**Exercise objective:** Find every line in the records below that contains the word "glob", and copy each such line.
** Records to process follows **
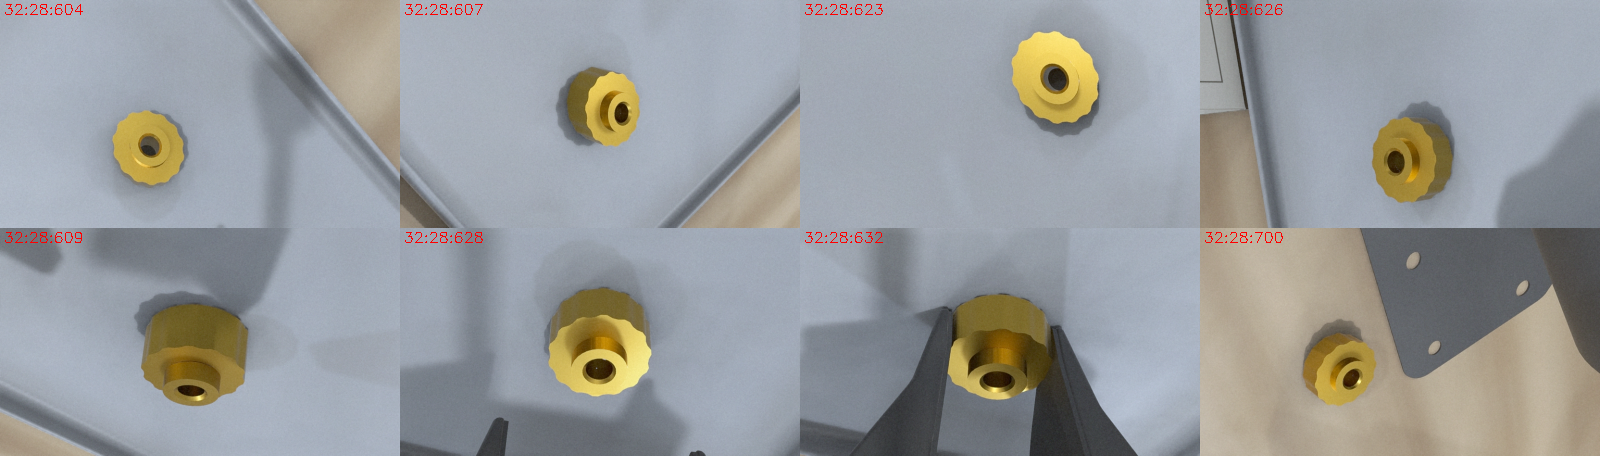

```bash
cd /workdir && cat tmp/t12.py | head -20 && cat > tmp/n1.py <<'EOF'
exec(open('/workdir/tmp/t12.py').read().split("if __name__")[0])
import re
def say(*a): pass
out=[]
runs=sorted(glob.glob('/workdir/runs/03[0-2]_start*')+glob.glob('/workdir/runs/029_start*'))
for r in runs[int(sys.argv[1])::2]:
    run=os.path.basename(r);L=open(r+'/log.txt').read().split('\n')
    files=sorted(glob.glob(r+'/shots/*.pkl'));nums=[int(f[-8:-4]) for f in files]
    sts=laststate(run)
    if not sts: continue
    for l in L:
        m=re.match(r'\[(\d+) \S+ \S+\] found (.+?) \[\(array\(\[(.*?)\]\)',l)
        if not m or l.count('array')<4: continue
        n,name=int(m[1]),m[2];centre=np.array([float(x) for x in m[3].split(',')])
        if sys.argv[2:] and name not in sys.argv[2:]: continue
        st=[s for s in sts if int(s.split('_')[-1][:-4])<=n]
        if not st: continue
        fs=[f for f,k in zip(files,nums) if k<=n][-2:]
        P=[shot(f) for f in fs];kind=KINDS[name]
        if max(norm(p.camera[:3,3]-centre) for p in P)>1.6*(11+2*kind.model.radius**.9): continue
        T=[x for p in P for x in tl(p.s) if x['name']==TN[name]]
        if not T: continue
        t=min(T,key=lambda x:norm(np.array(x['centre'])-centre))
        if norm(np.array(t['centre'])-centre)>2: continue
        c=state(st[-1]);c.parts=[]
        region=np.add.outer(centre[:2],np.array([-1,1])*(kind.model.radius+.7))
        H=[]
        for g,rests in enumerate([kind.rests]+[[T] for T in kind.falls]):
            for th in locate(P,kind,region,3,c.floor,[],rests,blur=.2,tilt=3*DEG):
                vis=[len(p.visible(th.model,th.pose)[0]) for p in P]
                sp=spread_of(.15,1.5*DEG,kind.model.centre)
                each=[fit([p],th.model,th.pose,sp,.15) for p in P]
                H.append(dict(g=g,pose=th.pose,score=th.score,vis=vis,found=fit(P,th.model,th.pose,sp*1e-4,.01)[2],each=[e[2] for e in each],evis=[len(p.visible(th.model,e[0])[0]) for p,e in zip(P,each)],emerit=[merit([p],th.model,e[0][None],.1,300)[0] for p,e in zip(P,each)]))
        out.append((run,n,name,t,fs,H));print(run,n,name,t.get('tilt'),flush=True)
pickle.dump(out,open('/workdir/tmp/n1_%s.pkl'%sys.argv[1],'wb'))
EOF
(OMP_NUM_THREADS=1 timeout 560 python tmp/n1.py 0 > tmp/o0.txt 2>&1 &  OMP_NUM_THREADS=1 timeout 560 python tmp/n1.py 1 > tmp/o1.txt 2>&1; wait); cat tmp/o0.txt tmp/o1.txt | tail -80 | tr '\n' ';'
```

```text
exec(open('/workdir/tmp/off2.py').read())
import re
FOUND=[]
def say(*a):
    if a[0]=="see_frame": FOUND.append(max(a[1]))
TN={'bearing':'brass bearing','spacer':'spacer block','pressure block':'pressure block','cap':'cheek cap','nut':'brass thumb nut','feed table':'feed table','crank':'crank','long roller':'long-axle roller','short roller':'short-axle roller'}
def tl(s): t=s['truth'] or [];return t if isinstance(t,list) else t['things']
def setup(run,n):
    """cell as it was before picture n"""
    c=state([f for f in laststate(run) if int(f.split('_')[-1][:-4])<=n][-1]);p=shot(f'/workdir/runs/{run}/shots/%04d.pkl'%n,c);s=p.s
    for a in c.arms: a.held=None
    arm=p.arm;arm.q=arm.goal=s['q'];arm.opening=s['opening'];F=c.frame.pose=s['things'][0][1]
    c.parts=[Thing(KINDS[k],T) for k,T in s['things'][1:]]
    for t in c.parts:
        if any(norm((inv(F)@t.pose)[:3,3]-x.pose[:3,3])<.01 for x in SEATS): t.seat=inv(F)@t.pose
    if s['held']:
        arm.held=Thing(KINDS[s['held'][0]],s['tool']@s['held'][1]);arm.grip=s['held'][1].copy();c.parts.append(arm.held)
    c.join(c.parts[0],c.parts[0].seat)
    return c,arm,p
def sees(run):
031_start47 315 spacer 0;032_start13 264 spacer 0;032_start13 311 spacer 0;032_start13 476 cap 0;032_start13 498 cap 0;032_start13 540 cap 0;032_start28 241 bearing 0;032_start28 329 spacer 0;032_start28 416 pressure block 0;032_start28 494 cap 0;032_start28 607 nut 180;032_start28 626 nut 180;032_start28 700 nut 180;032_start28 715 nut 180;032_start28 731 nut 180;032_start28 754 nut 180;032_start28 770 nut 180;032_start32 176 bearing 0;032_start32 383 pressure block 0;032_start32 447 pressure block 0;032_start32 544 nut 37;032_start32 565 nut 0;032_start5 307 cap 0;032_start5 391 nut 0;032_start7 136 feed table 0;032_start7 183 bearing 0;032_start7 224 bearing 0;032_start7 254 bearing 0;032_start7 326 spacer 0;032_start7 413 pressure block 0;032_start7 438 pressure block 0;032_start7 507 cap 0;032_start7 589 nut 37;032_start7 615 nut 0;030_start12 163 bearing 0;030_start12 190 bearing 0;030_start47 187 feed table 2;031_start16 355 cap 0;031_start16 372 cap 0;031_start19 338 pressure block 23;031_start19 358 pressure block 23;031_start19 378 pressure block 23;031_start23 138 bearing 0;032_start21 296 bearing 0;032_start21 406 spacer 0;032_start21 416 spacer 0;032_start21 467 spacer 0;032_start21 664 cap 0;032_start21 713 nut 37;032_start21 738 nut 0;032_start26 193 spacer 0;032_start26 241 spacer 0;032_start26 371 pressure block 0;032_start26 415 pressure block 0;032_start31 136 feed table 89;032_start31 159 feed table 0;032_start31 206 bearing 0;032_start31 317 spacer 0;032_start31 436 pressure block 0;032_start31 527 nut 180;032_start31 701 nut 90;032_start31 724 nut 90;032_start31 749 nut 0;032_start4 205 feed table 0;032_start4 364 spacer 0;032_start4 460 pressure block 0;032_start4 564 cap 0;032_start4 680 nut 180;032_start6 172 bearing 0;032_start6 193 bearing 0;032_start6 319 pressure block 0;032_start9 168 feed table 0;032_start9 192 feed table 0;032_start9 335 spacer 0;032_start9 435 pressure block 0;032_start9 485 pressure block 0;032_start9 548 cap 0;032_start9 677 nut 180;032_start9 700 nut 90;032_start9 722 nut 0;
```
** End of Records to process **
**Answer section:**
runs=sorted(glob.glob('/workdir/runs/03[0-2]_start*')+glob.glob('/workdir/runs/029_start*'))
    files=sorted(glob.glob(r+'/shots/*.pkl'));nums=[int(f[-8:-4]) for f in files]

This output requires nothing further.